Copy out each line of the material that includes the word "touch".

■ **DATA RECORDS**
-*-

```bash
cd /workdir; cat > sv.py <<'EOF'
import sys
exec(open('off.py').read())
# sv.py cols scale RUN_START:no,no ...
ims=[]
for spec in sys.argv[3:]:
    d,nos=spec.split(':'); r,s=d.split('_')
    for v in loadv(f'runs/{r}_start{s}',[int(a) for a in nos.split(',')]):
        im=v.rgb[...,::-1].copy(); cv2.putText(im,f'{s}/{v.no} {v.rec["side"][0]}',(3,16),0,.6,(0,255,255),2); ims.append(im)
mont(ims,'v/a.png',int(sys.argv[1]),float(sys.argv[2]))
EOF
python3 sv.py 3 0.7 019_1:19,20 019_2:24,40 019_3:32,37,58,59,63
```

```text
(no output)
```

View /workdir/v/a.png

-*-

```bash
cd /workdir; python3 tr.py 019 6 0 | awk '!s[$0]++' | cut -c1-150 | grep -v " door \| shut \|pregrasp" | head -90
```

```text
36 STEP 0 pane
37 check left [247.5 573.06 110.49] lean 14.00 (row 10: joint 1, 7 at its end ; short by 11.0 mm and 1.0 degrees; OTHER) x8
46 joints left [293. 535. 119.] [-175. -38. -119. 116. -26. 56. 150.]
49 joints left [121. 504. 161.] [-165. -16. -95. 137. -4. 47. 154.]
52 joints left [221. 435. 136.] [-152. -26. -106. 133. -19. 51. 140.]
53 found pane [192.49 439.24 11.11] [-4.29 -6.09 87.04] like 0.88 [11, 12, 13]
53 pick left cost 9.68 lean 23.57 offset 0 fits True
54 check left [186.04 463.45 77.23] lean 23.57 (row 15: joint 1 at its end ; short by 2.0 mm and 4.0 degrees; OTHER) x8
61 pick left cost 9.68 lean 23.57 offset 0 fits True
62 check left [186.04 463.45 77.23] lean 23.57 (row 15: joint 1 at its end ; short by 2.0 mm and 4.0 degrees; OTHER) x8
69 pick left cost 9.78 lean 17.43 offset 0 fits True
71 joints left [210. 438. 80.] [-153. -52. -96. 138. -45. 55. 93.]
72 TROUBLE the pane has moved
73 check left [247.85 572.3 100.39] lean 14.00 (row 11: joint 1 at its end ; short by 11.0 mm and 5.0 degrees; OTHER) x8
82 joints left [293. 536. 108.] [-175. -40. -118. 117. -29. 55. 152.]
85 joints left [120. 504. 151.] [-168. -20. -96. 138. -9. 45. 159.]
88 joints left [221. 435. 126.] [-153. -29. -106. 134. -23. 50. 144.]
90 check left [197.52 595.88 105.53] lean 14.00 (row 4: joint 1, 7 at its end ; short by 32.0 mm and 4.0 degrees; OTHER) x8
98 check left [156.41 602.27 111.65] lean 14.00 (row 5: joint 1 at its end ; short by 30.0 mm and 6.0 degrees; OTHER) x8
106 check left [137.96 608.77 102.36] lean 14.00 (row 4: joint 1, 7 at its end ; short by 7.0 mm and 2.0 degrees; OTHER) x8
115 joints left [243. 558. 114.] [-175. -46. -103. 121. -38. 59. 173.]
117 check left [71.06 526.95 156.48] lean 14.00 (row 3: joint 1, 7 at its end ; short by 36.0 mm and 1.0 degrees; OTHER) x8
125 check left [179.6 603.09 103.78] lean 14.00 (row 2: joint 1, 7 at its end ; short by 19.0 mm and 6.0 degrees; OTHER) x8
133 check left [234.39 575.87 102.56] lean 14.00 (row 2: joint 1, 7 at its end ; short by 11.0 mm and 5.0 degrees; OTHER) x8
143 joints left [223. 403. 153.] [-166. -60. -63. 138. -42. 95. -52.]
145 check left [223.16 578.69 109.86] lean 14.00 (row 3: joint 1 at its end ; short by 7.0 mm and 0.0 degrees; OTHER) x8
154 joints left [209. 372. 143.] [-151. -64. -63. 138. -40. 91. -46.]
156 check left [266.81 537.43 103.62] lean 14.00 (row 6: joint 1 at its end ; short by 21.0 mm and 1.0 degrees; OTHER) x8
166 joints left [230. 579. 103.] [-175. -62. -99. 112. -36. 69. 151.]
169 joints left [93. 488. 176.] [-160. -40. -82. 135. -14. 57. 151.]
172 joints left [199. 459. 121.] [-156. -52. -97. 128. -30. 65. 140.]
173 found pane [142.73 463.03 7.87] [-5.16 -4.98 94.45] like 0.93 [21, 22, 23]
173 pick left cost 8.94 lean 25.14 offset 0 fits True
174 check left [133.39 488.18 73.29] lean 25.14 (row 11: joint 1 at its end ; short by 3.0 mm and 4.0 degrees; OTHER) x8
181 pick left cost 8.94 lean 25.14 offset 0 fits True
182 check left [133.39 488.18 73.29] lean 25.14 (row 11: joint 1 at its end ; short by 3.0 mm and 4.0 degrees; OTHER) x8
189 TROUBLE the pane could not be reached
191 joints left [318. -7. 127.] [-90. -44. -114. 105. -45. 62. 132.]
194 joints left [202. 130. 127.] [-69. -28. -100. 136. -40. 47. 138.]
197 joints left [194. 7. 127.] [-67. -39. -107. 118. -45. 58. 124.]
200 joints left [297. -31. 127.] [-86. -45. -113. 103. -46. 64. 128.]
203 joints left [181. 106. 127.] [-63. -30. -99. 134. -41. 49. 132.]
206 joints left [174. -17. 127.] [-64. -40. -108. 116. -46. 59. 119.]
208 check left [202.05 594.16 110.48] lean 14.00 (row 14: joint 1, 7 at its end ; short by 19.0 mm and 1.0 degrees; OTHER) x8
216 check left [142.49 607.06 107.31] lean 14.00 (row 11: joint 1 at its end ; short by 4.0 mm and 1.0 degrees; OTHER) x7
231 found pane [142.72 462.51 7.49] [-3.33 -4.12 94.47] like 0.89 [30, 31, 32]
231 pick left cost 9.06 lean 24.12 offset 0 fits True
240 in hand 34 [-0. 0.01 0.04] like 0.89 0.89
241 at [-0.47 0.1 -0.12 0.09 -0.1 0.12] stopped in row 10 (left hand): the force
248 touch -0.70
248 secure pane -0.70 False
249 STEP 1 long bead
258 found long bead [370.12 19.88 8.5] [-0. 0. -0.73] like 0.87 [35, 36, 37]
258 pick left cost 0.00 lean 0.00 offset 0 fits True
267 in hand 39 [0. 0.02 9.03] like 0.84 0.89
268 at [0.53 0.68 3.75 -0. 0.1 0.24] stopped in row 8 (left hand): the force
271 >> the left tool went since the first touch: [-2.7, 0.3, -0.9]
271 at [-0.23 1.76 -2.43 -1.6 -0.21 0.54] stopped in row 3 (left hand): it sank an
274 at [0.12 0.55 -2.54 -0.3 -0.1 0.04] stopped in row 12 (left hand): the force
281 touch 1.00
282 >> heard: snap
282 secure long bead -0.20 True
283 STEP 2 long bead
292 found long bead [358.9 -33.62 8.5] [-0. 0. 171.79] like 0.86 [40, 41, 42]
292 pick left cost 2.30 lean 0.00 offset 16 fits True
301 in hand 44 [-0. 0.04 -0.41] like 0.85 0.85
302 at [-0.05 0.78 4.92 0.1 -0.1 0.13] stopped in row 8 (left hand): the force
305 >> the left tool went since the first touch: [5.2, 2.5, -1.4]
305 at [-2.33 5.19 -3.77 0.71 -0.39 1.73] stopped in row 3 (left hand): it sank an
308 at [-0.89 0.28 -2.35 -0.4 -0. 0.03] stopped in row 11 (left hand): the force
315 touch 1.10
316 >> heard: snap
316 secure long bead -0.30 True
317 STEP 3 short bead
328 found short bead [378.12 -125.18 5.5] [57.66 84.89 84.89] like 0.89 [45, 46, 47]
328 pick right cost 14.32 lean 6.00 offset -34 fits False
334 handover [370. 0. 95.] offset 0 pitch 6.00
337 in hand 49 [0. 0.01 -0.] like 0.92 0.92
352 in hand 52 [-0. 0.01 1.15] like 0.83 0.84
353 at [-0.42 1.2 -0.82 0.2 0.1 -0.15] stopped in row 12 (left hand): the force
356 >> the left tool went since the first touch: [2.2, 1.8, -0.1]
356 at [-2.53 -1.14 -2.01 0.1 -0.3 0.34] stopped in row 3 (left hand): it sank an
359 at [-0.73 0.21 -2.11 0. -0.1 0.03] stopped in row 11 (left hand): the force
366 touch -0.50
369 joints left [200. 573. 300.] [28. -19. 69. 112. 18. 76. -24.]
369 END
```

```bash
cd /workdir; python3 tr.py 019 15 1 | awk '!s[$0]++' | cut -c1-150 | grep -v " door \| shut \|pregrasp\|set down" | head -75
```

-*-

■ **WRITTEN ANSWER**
248 touch -0.70
271 >> the left tool went since the first touch: [-2.7, 0.3, -0.9]
281 touch 1.00
305 >> the left tool went since the first touch: [5.2, 2.5, -1.4]
315 touch 1.10
356 >> the left tool went since the first touch: [2.2, 1.8, -0.1]
366 touch -0.50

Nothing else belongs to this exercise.